La récente requête en certiorari de la Cour suprême des États-Unis dans Vetements Group AG v. Stewart a ravivé le débat sur la façon dont le droit des marques équilibre la diversité linguistique avec la perception des consommateurs. Au cœur de l'affaire se trouve la doctrine des équivalents étrangers - un principe qui permet à l'Office américain des brevets et des marques (USPTO) de rejeter les marques qui sont simplement descriptives ou trompeusement similaires à leurs traductions anglaises.
La doctrine dépend de la question de savoir si le « consommateur américain moyen » traduirait un mot étranger par son équivalent anglais. Par exemple, un terme français comme VEUVE ROYAL (signifiant « Veuve Royale ») pourrait être jugé descriptif si les consommateurs l'associent à un produit spécifique, même si le terme lui-même n'est pas intrinsèquement descriptif. Cette norme, décrite dans le Manuel de procédure d'examen des marques (TMEP), exige que le mot étranger ait une traduction directe et littérale en anglais et provienne d'une langue commune et moderne comme l'espagnol, le français ou le russe.
Pourtant, la doctrine n'est pas absolue. Les tribunaux ont souligné que le consommateur ordinaire doit activement traduire le terme pour déclencher la règle. Dans Palm Bay Imps., Inc. v. Veuve Clicquot Ponsardin Maison Fondee en 1772, la Cour fédérale d'appel a statué que le terme français VEUVE ROYAL n'était pas trompeusement similaire à THE WIDOW car il était peu probable que les consommateurs américains s'arrêtent pour traduire l'expression. Cela souligne une nuance critique : la doctrine s'applique uniquement lorsque la signification du terme est immédiatement reconnaissable pour l'acheteur moyen.
L'affaire Vetements remet en cause ce cadre. Les demandes de marque de la marque de mode pour le terme VETEMENTS - un mot français signifiant « vêtements » - ont été rejetées en tant que génériques. L'USPTO a soutenu que la traduction directe du terme le rendait descriptif, une position que la Cour fédérale d'appel a confirmée. Cependant, Vetements soutient que la reconnaissance du terme dans le monde de la mode et son buzz médiatique démontrent que les consommateurs ne l'assimilent pas à « vêtements ». La requête de la marque auprès de la Cour suprême repose sur la décision Booking.com, qui a établi que la perception des consommateurs - et non des règles juridiques rigides - devrait déterminer si un terme est générique.

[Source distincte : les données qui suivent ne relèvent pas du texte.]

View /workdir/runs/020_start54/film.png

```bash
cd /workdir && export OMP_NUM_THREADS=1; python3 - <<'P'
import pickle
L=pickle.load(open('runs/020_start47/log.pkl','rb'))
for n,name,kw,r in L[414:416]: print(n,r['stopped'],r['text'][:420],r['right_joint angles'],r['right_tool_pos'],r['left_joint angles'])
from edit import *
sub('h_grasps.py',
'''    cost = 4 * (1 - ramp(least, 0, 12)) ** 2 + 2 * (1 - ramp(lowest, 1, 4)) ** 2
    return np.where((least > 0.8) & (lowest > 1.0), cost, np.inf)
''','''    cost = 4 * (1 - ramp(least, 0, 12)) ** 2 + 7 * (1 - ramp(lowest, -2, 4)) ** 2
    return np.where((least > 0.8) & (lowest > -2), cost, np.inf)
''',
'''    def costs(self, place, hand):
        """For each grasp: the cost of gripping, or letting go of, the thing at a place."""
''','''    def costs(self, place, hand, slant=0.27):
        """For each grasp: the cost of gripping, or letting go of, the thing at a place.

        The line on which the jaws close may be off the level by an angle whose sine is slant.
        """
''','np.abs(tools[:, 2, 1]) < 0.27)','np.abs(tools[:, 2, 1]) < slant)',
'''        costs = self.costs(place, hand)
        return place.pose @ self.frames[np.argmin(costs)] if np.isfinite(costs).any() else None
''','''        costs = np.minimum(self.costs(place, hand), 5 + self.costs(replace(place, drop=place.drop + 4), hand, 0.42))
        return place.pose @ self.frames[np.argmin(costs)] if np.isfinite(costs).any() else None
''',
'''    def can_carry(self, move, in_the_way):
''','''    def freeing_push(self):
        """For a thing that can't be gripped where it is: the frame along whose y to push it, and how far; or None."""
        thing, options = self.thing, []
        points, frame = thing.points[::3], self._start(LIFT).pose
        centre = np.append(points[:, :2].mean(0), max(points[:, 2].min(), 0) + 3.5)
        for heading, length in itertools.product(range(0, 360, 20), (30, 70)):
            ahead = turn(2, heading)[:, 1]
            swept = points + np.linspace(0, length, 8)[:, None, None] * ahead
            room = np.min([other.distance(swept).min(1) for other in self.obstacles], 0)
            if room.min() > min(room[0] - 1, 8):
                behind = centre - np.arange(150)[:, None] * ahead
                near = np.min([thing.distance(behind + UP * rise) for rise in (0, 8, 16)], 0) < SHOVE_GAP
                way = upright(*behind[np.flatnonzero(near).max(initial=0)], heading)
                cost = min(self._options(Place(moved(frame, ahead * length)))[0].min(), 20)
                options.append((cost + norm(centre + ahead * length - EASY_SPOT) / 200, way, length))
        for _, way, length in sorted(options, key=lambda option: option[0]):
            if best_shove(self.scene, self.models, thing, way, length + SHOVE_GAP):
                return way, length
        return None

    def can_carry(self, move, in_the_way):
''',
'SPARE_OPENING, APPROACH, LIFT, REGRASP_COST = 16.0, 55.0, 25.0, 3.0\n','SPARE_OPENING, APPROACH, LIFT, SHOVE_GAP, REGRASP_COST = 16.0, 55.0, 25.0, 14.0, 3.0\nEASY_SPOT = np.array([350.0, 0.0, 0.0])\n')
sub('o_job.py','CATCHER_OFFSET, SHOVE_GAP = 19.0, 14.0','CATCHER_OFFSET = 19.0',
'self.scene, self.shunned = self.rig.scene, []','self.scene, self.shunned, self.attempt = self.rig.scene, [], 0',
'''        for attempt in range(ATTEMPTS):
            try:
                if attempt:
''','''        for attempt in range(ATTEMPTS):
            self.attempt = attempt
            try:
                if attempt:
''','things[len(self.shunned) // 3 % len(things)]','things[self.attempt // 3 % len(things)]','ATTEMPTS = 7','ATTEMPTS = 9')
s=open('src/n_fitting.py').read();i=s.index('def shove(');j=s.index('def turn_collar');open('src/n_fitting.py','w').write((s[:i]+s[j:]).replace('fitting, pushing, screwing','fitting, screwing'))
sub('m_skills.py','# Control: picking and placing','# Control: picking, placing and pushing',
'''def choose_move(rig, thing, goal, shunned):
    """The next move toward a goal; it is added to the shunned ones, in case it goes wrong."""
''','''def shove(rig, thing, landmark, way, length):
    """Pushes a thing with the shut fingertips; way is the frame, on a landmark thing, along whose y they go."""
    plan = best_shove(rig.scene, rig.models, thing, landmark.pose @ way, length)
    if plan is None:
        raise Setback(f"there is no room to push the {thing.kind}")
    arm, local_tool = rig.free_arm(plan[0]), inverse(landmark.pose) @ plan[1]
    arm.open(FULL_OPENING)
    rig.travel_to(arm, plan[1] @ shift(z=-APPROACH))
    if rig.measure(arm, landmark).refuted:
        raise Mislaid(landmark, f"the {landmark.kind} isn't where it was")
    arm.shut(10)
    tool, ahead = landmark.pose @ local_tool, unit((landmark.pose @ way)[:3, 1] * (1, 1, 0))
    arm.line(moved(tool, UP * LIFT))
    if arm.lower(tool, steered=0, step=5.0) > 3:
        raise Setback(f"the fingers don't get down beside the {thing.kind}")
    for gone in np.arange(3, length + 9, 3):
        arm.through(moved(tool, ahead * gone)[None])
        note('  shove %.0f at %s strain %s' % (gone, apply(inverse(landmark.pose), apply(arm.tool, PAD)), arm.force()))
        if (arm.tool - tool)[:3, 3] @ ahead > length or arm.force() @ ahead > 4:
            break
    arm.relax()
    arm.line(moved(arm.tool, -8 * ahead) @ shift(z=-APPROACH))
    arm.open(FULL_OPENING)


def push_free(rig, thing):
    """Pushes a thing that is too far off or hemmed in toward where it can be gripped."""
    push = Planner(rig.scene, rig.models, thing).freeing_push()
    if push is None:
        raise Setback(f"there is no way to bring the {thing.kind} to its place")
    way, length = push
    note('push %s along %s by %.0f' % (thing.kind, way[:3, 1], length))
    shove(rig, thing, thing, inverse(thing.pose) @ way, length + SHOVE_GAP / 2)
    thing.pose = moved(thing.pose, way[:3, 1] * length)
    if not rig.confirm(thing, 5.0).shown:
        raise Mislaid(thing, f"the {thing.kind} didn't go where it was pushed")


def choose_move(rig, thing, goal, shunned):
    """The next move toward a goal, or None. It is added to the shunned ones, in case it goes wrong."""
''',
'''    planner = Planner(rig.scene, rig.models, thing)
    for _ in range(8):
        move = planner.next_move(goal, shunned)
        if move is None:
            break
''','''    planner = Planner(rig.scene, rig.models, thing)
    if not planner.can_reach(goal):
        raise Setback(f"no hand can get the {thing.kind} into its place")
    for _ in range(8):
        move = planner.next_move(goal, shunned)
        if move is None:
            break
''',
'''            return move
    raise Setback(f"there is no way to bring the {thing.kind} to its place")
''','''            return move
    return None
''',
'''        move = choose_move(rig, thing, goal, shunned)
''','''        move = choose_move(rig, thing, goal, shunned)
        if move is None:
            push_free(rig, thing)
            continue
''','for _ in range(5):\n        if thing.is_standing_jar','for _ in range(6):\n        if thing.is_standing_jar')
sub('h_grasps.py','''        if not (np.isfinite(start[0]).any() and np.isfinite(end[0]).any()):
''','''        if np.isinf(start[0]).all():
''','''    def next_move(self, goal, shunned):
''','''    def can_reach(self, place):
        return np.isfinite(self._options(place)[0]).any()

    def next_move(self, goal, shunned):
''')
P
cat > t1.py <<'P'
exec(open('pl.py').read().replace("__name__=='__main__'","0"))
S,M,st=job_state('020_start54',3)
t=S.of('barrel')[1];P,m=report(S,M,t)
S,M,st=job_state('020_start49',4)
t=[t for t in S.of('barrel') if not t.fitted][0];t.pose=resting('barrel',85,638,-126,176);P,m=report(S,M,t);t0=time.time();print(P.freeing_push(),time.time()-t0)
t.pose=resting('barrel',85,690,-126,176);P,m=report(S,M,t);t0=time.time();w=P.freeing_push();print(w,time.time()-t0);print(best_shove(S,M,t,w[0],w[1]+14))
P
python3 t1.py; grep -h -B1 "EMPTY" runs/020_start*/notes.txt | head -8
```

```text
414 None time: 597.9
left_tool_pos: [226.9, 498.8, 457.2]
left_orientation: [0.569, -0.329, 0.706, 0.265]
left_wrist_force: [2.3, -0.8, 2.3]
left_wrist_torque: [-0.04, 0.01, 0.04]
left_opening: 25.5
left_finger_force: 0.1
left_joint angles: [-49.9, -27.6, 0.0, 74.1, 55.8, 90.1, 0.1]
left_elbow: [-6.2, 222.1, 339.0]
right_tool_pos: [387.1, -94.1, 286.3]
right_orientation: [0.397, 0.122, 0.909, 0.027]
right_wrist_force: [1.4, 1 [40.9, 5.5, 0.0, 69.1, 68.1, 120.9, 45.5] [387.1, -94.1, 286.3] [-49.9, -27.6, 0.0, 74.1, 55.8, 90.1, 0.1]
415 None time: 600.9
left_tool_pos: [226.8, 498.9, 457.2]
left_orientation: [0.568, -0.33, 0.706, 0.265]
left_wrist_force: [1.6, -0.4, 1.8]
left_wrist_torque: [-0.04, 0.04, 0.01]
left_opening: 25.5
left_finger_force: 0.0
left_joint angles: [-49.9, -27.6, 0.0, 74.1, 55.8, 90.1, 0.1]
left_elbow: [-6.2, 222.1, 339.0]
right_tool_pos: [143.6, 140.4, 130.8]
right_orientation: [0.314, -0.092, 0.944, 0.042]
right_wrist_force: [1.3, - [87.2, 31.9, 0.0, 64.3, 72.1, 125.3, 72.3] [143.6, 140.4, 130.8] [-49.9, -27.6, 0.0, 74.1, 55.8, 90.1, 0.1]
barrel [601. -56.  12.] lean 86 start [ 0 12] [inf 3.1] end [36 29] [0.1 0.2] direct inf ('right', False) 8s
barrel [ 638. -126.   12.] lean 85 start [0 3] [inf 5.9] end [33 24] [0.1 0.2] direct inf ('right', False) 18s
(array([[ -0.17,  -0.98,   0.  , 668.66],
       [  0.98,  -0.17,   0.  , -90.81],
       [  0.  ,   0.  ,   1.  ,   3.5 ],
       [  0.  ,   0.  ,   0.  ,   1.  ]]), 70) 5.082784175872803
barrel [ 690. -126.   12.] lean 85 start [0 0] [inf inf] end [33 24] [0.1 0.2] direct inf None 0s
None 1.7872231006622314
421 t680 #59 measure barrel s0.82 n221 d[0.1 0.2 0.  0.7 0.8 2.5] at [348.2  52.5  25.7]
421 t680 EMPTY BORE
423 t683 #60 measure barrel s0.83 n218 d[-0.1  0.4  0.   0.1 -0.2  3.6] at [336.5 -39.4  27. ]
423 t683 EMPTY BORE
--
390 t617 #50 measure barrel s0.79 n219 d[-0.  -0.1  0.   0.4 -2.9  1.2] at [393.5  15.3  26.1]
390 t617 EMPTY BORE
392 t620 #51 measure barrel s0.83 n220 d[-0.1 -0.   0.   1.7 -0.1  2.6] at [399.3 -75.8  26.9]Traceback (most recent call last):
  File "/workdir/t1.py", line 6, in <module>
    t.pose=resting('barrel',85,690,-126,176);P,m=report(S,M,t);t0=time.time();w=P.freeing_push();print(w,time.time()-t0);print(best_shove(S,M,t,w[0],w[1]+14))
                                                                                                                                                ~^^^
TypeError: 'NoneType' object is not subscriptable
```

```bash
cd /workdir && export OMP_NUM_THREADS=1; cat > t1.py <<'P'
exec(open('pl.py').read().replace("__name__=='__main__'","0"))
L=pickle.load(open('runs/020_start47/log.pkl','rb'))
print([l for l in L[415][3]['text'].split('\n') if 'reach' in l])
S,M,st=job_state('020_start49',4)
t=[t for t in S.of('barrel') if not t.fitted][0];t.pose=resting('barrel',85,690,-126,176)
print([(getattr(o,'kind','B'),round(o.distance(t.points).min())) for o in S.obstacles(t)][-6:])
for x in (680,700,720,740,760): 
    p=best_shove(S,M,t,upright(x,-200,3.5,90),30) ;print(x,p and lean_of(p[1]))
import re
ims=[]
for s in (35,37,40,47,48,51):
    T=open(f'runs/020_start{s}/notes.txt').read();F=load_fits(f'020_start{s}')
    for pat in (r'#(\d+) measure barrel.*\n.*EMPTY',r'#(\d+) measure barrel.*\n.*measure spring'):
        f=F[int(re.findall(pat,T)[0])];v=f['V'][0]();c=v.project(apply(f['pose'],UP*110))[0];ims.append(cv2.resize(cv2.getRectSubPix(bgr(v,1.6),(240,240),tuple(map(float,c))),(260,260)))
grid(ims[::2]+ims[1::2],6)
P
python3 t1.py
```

Ce conflit met en évidence la tension plus large dans le droit des marques : comment concilier la diversité linguistique avec la nécessité de prévenir la confusion des consommateurs. Les tribunaux inférieurs ont appliqué la doctrine de manière incohérente. Le Quatrième Circuit, par exemple, a adopté une approche centrée sur le consommateur, comme on l'a vu dans Pizzaria Uno Corp. v. Temple, où le terme italien UNO a été jugé non descriptif pour un restaurant de pizzas. À l'inverse, le Deuxième Circuit a mis l'accent sur l'origine du terme, statuant que BELLA DI CERIGNOLA (un terme régional pour l'olive) était générique indépendamment de la compréhension des consommateurs.
Le TTAB et la Cour fédérale d'appel ont également été aux prises avec cette ambiguïté. Bien que le TTAB adhère à la norme Palm Bay, exigeant la preuve que les consommateurs traduiraient les termes étrangers, la Cour fédérale d'appel a parfois pris en compte le nombre de locuteurs anglais parlant couramment la langue concernée. Cette incohérence laisse les entreprises naviguer dans une mosaïque d'interprétations, compliquant la stratégie de marque.
Pour les entreprises, la leçon est claire : la surveillance des marques doit tenir compte à la fois des contextes linguistiques et culturels. Un terme peut être sans ambiguïté dans son origine mais toujours risquer la confusion s'il correspond à un mot anglais courant. L'affaire Vetements pourrait remodeler la façon dont l'USPTO évalue les marques étrangères, potentiellement en privilégiant la perception des consommateurs plutôt que des tests doctrinaux rigides.
Alors que la Cour suprême examine l'affaire, le résultat pourrait redéfinir les limites de la protection des marques dans un marché de plus en plus mondialisé. Les entreprises doivent rester vigilantes, en veillant à ce que leurs marques évitent à la fois le caractère descriptif littéral et perçu, tout en respectant le paysage juridique en évolution.